LIUNA Pension Fund Proposal Calls on Walgreen Co. to Bar Inversions

LIUNA - The Laborers' International Union of North America

LIUNA – The Laborers’ International Union of North America

“Bad for shareholders and bad for America” 

Washington, D.C. – A pension fund affiliated with LIUNA – the Laborers’ International Union of North America – today filed a shareholder proposal calling on the Walgreen Co. Board of Directors to institute a policy that bars inversions.

Companies which “invert” maintain the benefits of being based in the U.S., while slashing the amount of corporate taxes they pay.

The scheme – in which a U.S.-based corporation with operations outside the U.S. restructures so the U.S. parent operation is replaced by a foreign corporation – is estimated to cost the U.S. economy $20 billion in the next 10 years, according the White House. Walgreen’s consideration of the scheme has drawn criticism from President Obama and proposals in Congress to curtail it.

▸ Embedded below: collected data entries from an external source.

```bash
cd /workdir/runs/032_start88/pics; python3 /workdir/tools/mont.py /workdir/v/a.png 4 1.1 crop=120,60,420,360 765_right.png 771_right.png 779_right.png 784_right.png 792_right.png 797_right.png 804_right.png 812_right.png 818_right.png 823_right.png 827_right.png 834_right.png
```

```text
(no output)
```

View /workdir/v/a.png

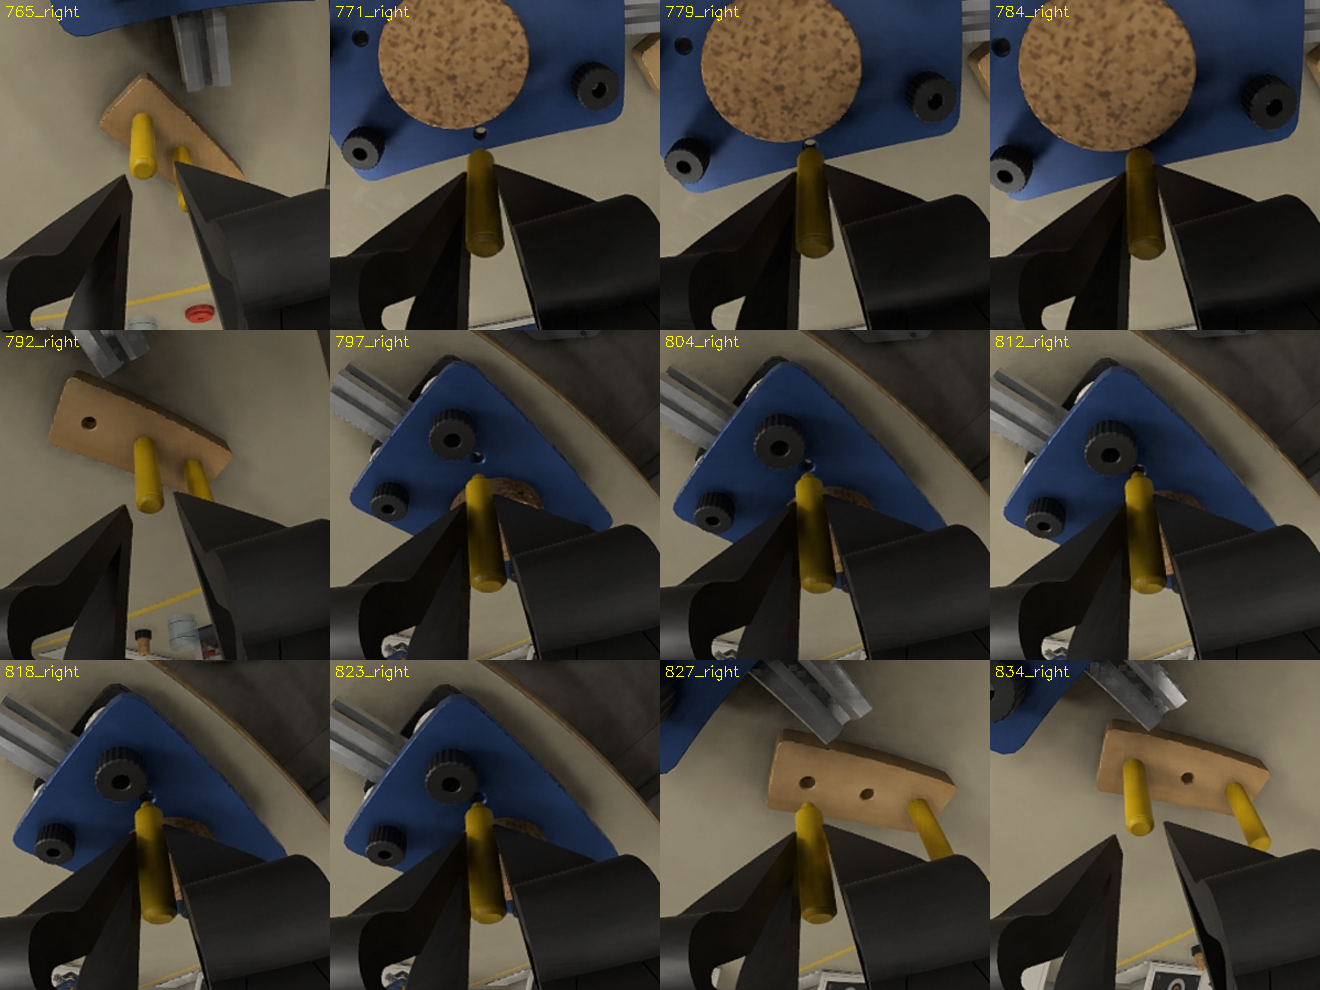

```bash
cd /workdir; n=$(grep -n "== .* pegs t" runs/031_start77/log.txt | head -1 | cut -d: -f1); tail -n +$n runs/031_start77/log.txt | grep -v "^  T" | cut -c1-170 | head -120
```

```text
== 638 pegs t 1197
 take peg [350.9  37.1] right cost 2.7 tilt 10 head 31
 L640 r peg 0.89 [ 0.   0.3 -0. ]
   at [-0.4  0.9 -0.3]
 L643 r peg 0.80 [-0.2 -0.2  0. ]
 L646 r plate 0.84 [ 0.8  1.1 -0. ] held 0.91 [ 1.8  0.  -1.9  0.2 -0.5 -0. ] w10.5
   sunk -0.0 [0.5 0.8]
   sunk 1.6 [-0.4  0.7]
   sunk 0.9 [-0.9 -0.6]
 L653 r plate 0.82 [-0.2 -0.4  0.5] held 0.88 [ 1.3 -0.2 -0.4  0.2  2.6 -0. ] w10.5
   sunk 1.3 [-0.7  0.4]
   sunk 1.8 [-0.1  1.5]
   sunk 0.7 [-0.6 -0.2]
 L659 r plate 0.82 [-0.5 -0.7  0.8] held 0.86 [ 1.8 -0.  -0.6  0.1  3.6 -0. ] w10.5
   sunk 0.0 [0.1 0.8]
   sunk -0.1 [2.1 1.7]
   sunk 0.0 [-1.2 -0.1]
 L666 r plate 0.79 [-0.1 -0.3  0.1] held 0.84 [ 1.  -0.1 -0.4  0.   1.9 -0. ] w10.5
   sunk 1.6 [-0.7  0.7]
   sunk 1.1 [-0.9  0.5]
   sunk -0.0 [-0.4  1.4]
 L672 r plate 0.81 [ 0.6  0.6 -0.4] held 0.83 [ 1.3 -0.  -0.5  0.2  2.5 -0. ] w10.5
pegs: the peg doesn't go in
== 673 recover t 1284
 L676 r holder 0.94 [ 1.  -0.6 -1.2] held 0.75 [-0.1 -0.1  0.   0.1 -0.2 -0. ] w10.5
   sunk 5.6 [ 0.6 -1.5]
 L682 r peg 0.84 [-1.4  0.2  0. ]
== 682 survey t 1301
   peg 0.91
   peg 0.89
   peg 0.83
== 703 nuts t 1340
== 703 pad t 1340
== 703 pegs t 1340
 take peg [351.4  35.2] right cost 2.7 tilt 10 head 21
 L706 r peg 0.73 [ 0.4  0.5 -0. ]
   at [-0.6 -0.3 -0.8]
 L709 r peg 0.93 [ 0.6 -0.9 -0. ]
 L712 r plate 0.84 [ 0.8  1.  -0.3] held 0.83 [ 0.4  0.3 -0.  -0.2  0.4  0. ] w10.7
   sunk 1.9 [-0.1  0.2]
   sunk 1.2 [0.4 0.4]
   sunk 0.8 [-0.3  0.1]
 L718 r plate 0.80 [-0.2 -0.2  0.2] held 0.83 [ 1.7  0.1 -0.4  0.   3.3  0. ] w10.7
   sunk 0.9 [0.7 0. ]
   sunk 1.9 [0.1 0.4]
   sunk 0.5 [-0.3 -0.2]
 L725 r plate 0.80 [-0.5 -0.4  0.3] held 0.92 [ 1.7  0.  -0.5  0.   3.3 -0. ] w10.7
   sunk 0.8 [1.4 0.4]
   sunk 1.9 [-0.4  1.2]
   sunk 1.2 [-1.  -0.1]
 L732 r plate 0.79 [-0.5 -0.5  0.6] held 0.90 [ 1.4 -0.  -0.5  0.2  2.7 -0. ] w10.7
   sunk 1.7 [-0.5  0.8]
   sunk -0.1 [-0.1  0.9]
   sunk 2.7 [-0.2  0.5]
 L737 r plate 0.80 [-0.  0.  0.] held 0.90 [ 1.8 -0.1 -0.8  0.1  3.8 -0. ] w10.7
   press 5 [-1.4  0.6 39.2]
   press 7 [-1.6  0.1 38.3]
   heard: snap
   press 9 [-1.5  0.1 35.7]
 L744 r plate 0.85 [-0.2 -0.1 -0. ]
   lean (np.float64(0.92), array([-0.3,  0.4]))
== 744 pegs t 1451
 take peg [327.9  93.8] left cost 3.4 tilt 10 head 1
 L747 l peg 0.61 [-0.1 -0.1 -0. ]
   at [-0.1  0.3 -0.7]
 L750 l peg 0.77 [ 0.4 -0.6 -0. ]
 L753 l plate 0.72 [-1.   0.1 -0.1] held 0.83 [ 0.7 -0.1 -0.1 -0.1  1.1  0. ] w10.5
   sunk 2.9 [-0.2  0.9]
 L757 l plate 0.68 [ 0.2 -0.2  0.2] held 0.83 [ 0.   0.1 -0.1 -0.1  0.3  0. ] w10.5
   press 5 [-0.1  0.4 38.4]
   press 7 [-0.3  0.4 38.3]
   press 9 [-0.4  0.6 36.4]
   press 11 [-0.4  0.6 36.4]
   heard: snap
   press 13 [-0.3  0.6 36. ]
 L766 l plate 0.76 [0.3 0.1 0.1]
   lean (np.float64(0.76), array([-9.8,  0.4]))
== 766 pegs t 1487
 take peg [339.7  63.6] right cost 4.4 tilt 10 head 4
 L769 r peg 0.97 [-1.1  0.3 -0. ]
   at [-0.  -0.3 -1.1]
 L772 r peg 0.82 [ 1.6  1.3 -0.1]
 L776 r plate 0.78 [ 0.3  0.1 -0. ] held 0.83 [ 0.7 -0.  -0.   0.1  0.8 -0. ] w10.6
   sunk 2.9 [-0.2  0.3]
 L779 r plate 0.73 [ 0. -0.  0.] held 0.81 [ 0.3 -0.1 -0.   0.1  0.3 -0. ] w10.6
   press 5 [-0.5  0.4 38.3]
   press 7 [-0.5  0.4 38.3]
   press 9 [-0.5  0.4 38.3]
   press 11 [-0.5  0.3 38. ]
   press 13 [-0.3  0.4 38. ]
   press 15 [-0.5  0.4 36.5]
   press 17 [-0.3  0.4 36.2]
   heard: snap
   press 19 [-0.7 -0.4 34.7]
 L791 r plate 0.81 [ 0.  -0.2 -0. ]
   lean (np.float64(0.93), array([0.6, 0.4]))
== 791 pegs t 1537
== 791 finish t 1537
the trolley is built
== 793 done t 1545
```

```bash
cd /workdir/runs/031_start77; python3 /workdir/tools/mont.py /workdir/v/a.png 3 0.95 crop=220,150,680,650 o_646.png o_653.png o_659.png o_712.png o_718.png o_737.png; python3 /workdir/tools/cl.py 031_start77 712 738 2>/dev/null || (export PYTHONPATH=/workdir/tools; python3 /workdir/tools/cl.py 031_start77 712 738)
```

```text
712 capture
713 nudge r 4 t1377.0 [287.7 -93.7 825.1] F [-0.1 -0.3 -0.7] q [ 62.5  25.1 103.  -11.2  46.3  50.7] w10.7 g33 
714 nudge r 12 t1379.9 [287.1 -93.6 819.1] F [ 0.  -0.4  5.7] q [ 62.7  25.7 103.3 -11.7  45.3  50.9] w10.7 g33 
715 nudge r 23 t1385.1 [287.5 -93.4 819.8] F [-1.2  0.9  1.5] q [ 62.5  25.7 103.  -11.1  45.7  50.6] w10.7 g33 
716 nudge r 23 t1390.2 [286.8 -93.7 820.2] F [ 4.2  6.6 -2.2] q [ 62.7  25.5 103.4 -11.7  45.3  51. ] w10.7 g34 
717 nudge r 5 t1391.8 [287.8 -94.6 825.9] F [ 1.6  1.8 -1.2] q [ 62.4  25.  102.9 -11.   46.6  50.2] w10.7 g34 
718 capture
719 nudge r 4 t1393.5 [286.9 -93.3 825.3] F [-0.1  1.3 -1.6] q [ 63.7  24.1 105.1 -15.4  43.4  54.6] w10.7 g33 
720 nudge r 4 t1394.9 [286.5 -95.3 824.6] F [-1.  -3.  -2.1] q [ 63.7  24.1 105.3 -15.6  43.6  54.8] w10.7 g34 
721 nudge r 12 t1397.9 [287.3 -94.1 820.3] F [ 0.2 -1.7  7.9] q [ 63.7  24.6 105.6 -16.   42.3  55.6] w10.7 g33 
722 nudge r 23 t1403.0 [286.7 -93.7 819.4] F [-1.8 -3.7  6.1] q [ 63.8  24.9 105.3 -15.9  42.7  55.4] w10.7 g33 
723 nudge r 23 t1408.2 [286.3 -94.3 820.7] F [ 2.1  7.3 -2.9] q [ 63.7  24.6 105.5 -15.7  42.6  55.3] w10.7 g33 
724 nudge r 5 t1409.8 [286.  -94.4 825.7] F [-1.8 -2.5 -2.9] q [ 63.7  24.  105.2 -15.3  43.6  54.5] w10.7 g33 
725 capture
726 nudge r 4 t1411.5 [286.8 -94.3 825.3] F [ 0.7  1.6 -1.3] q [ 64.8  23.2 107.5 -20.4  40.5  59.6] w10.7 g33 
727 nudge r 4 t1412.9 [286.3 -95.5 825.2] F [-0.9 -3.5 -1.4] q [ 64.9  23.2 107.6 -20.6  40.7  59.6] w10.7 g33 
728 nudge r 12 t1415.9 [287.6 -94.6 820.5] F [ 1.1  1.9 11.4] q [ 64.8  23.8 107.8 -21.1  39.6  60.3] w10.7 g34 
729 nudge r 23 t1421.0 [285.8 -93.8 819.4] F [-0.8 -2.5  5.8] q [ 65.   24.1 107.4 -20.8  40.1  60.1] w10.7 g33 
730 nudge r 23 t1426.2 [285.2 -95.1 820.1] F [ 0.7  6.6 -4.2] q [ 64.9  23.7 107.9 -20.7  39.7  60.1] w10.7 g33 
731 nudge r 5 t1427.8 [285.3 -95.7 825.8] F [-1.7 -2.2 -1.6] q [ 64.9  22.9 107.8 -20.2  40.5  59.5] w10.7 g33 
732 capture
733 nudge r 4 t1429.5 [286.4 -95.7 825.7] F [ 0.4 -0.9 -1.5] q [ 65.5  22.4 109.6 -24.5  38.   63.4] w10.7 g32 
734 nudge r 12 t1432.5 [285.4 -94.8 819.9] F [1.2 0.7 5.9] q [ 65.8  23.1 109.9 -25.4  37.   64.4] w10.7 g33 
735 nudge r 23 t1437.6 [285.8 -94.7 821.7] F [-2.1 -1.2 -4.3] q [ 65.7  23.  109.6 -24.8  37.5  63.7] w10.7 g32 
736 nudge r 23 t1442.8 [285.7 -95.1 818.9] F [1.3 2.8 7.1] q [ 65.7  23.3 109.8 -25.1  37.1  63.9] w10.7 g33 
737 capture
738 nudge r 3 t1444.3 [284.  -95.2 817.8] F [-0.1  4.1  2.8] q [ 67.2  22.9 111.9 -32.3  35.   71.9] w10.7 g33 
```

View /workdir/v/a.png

 The shareholder proposal was filed by the Massachusetts Laborers’ Pension Fund. LIUNA-affiliated funds have been active since 2005 in overseas incorporation issues involving U.S. companies.

 “Inversion schemes are bad for shareholders and bad for America,” said LIUNA General President Terry O’Sullivan. “They erode tax money that should be used for support U.S. infrastructure, education, national defense and other crucial programs. They potentially tarnish the reputation – and thus the value – of companies. And they can make it more difficult for shareholders to hold a company, its officers or directors accountable.”

 In addition, reincorporation outside the U.S. carries the risk of removal from the S&P 500 and other stock indices which can affect a company’s stock price.

 The proposal is the first of its kind in the retail industry.